Ann Sikes, the executive director for the Montgomery Education Foundation, confirmed the organization submitted an application for a public charter school plan that would impact up to five currently existing MPS schools.

Sikes said MEF called the proposed plan the "Lanier Conversion Plan" because it includes Sidney Lanier High School and the schools that feed into it: Floyd Elementary, E.D. Nixon Elementary, Davis Elementary and Bellingrath Middle School.

The type of public charter schools MEF applied are conversion public charter schools, which means they hope to takeover an existing school and offer zoning preference to the students who already attend. However, families would have the option to opt out.

The plan lays out a four-year implementation process, with the first elementary school opening in Fall 2019, two more opening in 2020, the middle school converting in 2021 and the high school opening as early as 2022.
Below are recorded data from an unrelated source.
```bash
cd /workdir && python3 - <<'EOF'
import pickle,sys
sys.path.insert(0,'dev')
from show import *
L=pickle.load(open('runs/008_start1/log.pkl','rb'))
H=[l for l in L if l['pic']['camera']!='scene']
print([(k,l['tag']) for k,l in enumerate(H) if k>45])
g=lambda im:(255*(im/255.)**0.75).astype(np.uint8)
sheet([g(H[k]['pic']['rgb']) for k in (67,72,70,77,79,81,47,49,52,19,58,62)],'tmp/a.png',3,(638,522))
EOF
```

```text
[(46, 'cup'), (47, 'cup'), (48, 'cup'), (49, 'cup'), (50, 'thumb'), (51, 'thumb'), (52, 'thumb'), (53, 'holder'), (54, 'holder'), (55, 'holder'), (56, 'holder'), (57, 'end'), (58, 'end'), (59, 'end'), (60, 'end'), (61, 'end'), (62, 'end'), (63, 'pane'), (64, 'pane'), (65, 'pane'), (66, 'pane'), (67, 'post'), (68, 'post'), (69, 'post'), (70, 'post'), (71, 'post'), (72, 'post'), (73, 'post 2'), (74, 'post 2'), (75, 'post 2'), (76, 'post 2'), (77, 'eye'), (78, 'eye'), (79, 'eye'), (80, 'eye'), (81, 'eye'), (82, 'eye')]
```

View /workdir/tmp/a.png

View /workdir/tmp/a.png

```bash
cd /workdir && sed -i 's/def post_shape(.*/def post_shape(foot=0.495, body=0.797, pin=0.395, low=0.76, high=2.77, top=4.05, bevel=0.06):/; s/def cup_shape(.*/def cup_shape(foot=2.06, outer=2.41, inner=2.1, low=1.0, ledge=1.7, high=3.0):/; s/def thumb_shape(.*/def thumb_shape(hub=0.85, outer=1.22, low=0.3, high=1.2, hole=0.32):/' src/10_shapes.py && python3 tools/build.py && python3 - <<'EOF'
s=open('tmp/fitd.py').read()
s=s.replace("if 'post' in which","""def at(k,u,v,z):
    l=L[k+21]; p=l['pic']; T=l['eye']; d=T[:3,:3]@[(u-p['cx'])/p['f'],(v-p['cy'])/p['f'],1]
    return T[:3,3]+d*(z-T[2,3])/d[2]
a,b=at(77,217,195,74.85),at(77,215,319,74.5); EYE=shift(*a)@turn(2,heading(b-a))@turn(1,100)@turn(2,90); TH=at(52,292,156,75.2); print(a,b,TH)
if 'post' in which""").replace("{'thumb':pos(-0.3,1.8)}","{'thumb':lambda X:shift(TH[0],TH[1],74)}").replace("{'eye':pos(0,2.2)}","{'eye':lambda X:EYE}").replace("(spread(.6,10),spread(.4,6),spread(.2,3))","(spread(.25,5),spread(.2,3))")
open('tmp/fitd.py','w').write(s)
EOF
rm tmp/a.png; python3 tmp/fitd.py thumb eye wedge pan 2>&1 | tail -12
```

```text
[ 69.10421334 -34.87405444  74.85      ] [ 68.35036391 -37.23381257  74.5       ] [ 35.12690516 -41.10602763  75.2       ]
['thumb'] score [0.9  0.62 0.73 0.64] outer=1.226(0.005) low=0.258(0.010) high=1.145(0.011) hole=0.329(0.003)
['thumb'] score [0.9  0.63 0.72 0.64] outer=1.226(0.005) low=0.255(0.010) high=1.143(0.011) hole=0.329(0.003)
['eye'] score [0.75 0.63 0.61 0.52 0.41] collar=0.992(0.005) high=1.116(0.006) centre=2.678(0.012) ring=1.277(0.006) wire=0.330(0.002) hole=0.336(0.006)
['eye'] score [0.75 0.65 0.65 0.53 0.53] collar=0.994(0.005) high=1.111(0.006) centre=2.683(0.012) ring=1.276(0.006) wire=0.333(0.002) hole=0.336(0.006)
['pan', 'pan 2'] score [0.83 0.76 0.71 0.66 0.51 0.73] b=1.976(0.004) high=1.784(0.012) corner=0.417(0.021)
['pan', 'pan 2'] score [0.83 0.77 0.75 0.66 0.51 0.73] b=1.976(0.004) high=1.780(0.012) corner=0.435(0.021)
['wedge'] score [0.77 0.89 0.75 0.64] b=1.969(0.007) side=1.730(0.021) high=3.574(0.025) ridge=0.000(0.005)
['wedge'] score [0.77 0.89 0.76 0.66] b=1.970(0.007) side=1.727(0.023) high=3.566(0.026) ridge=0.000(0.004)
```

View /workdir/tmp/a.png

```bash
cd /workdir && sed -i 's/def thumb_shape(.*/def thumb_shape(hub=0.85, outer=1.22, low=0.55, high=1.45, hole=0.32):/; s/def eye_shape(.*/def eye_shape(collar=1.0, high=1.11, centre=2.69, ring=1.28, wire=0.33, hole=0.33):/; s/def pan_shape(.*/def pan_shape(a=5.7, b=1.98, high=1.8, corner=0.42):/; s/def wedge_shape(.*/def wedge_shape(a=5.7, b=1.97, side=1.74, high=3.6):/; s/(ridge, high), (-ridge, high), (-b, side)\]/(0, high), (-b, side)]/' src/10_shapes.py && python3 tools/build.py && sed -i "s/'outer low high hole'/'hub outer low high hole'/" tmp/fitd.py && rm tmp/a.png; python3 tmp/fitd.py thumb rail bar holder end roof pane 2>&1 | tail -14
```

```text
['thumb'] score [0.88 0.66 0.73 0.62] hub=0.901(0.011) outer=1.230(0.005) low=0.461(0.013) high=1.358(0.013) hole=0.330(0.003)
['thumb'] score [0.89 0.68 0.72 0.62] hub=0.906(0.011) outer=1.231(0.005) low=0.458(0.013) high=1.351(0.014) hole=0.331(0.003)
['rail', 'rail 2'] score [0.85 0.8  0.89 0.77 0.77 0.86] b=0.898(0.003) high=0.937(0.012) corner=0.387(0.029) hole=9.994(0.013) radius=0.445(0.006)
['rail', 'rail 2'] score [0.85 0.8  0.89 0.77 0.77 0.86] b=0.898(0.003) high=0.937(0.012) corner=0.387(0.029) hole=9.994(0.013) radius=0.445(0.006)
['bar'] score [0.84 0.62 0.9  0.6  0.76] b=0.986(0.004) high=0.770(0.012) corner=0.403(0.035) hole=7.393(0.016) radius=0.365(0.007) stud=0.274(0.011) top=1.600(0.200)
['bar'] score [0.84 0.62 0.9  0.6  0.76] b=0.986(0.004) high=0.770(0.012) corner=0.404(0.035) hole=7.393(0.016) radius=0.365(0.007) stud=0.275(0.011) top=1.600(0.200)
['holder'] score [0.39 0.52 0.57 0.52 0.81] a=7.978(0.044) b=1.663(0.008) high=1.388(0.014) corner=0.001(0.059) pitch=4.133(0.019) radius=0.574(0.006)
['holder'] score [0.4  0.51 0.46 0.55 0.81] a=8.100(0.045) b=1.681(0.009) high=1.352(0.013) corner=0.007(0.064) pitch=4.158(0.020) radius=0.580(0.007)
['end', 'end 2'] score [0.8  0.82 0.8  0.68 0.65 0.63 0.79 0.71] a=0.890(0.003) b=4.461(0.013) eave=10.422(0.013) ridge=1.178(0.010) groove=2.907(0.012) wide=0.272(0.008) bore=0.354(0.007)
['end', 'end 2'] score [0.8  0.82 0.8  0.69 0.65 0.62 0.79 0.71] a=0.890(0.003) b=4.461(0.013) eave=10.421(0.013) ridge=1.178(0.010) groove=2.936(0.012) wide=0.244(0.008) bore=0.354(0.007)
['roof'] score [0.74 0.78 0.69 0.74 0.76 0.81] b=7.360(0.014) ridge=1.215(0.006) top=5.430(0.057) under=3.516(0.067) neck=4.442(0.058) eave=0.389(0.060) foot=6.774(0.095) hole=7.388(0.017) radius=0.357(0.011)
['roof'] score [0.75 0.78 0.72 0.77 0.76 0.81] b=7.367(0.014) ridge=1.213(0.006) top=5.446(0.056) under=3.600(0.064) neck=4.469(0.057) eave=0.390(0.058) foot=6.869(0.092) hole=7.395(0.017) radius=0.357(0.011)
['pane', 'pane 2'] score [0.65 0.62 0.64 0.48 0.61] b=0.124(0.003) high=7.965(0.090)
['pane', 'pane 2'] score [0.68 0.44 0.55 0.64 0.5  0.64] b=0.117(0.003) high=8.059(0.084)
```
Floyd Elementary School is one of the schools set to close after this school year under Dr. Richardson's intervention plan for MPS. Sikes said MEF's application was based on the current schools available. There is pending litigation concerning that portion of the intervention plan, after the Alabama Education Association filed a lawsuit to prevent it. Sikes said, if Floyd were to close, the plan would not be too heavily impacted because it is likely many of the displaced students would be re-zoned to E.D. Nixon and Davis.

Typically, conversion public charter schools must be approved by local school boards. Although the MPS board became authorizers in January, Dr. Richardson is able to make board decisions under intervention.

School board president Robert Porterfield said the board was told the process would be a collaborative effort but there has been no collaboration.